“Penutupan sejumlah ruas jalan kami perpanjang hingga 9 Agustus atau sampai ada perintah lebih lanjut dari polda,” terang Kasatlantas Polres Wonogiri AKP Indra Hartono melalui KBO Satlantas Polres Wonogiri Iptu Darmin, Selasa (3/8).
Ruas jalan yang disekat tidak ada perubahan. Meliputi jalan kabupaten dan perwakilan. Khusus di sekitar kantor cabang Bank BRI Wonogiri, penyekatan dilakukan terjadwal. Senin-Jumat mulai pukul 16.00-06.00 dan Sabtu-Minggu ditutup 24 jam.
Jalan Raden Mas Said dan Jalan Jenderal Ahmad Yani dari arah Sukoharjo atau utara ditutup selama 24 jam. Begitu pula Jalan Ir Soekarno di barat Jembatan Pokoh. Ruas jalan kecil juga ditutup. Seperti di Jalan Dr Sucipto.
Jalan Pelem 2 yang sempat ditutup water barrier kini dibuka. Darmin mengatakan, pembukaan jalan itu hasil koordinasi dengan Kantor Urusan Agama (KUA) Wonogiri yang berada di lokasi setempat.
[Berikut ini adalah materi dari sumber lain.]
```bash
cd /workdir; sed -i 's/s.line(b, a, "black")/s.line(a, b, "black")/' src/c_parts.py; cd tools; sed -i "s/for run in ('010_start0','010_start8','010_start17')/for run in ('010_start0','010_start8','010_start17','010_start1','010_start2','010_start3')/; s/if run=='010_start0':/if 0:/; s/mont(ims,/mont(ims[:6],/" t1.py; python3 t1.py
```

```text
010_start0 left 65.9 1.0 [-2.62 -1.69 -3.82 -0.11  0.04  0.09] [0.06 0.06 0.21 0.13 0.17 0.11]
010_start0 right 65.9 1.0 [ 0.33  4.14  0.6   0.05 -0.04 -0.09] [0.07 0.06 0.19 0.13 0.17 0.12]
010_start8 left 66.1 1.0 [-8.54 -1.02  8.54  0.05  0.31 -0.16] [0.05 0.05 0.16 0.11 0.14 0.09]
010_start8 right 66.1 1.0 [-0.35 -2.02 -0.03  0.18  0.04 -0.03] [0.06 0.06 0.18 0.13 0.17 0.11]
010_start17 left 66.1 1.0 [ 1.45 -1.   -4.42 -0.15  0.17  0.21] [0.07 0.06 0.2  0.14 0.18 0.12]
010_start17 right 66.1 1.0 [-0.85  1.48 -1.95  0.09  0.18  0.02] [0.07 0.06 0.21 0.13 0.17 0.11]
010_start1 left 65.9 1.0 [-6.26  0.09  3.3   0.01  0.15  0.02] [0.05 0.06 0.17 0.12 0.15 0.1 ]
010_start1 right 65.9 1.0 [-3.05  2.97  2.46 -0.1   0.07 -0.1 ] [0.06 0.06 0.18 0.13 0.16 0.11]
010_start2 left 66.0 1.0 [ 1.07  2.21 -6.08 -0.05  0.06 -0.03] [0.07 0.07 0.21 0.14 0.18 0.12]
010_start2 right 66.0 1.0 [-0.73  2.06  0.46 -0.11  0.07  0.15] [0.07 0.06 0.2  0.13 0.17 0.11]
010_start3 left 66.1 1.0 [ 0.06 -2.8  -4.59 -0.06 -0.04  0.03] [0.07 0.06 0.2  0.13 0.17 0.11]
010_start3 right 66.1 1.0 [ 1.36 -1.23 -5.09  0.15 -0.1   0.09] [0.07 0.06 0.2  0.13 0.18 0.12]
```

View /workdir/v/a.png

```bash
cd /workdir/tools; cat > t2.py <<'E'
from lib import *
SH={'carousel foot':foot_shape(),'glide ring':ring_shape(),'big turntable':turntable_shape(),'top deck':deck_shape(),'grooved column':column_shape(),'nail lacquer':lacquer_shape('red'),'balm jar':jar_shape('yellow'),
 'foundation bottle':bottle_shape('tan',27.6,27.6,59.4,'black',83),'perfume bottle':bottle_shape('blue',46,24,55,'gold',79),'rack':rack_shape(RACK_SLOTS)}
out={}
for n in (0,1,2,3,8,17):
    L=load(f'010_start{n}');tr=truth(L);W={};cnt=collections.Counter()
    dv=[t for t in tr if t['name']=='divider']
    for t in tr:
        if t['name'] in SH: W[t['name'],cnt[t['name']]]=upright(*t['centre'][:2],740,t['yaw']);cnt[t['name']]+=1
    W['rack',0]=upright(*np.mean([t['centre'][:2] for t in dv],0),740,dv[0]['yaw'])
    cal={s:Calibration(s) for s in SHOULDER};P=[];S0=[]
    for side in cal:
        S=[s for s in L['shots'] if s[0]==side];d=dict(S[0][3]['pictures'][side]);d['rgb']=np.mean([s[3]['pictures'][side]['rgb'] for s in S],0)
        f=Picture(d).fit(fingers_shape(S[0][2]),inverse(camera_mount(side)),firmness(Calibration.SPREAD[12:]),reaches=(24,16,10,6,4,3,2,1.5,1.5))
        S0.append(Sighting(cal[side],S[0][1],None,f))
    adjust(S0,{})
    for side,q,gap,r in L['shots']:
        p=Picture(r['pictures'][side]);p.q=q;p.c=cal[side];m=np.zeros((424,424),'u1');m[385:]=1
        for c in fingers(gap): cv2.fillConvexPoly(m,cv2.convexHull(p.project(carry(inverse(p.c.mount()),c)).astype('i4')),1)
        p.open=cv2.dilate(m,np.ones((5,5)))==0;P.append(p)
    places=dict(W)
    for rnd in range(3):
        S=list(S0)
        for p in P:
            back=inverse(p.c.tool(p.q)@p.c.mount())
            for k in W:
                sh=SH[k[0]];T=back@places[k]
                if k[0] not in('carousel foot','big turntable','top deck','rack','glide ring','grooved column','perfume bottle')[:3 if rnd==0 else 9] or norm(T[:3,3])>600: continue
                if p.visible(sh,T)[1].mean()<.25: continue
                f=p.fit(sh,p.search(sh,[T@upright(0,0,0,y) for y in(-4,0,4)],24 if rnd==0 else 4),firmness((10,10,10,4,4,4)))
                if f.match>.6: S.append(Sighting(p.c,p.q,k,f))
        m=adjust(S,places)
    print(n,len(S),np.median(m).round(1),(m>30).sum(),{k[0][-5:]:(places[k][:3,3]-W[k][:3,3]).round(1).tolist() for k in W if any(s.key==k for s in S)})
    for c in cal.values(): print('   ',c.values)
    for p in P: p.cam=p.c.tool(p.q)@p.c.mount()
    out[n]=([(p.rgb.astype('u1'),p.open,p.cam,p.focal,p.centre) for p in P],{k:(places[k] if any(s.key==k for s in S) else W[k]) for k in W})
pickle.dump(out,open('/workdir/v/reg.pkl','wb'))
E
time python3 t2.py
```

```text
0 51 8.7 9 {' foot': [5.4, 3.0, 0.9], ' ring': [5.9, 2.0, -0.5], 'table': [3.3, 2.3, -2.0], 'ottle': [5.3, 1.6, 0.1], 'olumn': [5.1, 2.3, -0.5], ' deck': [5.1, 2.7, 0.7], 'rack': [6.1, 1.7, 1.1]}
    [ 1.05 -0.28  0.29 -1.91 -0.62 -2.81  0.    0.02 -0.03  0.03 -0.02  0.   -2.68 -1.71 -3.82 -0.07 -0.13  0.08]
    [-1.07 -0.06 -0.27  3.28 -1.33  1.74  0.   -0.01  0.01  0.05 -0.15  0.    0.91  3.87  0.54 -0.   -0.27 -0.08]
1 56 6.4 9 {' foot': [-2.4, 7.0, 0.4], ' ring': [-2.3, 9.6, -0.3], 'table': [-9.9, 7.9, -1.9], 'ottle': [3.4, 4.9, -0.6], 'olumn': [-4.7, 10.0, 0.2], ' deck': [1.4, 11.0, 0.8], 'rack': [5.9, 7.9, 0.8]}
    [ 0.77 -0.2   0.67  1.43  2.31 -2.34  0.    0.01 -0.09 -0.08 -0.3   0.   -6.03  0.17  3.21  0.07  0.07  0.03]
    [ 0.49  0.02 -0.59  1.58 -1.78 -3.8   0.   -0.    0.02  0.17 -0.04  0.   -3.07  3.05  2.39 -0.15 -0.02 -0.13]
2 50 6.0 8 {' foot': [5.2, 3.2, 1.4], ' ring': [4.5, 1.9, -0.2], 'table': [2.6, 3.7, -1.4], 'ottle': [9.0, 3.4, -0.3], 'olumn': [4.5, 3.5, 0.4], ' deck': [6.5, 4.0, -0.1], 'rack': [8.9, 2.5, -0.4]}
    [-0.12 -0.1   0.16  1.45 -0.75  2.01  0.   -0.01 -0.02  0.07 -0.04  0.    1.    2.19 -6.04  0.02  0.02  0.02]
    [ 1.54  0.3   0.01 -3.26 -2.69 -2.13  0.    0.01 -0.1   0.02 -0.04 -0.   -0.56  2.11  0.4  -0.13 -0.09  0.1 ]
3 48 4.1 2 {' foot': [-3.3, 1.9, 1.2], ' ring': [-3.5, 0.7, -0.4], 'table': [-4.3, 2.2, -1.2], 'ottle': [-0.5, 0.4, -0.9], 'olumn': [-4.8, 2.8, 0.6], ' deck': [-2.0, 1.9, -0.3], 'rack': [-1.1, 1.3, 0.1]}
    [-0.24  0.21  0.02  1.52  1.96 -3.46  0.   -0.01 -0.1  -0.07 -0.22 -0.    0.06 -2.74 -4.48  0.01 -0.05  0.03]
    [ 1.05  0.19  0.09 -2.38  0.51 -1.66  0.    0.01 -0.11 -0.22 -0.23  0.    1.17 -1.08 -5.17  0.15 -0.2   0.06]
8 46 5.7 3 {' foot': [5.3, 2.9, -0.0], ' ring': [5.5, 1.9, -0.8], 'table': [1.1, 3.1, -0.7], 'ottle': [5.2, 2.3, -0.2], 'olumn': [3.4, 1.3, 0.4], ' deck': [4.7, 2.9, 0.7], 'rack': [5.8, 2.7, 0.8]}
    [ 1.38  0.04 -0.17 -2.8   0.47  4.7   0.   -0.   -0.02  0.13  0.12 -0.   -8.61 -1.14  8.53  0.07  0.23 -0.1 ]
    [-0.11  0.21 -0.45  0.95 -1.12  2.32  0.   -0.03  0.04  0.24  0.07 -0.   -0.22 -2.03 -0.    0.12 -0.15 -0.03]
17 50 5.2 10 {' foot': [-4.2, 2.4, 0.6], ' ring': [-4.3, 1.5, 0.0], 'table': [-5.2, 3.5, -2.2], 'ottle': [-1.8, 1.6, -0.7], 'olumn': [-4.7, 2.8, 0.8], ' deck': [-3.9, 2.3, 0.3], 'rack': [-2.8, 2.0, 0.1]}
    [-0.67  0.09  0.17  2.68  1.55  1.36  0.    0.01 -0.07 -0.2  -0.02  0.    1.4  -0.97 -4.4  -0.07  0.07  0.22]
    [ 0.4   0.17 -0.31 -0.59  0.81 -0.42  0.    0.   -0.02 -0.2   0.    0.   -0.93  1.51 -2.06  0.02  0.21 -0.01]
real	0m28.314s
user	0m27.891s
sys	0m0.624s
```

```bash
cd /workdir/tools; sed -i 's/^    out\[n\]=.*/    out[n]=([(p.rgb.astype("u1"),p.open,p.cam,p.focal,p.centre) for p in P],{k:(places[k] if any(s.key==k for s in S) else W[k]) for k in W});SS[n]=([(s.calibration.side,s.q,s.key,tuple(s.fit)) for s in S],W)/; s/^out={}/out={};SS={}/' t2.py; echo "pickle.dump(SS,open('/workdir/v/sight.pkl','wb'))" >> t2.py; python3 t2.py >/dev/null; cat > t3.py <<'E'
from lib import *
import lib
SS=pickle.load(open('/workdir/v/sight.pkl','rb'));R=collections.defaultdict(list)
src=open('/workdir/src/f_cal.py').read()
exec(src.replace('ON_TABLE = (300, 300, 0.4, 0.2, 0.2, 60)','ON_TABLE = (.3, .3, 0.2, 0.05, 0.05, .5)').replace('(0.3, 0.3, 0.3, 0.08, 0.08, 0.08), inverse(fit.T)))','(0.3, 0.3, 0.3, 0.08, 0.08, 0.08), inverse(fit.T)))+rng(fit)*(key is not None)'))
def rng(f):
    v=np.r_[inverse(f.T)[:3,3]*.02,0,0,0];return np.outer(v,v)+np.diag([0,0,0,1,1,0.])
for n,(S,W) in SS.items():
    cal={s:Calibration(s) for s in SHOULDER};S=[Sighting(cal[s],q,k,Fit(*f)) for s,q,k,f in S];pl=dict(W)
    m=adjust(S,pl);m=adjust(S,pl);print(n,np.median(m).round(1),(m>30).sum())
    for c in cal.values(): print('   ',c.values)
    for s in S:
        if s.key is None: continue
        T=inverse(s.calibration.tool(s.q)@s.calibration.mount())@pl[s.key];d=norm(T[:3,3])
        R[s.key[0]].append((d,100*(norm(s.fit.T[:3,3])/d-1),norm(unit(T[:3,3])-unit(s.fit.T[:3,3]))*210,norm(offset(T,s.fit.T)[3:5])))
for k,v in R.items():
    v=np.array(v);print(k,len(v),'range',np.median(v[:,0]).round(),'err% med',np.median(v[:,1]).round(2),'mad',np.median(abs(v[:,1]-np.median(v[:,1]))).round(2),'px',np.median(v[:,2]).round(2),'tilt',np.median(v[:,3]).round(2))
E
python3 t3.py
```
Selain itu, dibukanya sekat Jalan Pelem 2 guna meminimalkan potensi kepadatan kendaraan di sekitar simpang empat Gudang Seng. "Prinsipnya jalan-jalan yang ditutup masih sama seperti yang kemarin," kata Darmin.
Di Jalan Perwakilan sebelah timur, tepatnya depan SMAN 1 Wonogiri, kini dipasang barrier. Sebelumnya, jalan itu diportal warga setempat karena ada sejumlah kendaraan yang hendak melintas di Jalan Ir Soekarno memilih jalur cepat lewat jalan perkampungan.
Menurut Darmin, arus lalu lintas, utamanya di Wonogiri Kota, akhir-akhir ini memang meningkat. Meski begitu, mobilitas masyarakat dinilai menurun dibandingkan sebelum dilaksanakannya PPKM darurat. Penurunan mobilitas hingga lebih 40 persen.
"Yang agak ramai itu saat jam berangkat dan pulang kerja. Soalnya kan ada karyawan yang tetap masuk. Seperti di sektor kritikal dan esensial dengan pembatasan," ungkap dia.
Selain penyekatan, kawasan Wonogiri Kota dipastikan masih gelap gulita saat malam hari. Pemadaman PJU dilakukan hingga 9 Agustus. Darmin berharap, masyarakat bisa memahami kebijakan itu guna menekan mobilitas warga dan meminimalkan potensi penyebaran Covid-19.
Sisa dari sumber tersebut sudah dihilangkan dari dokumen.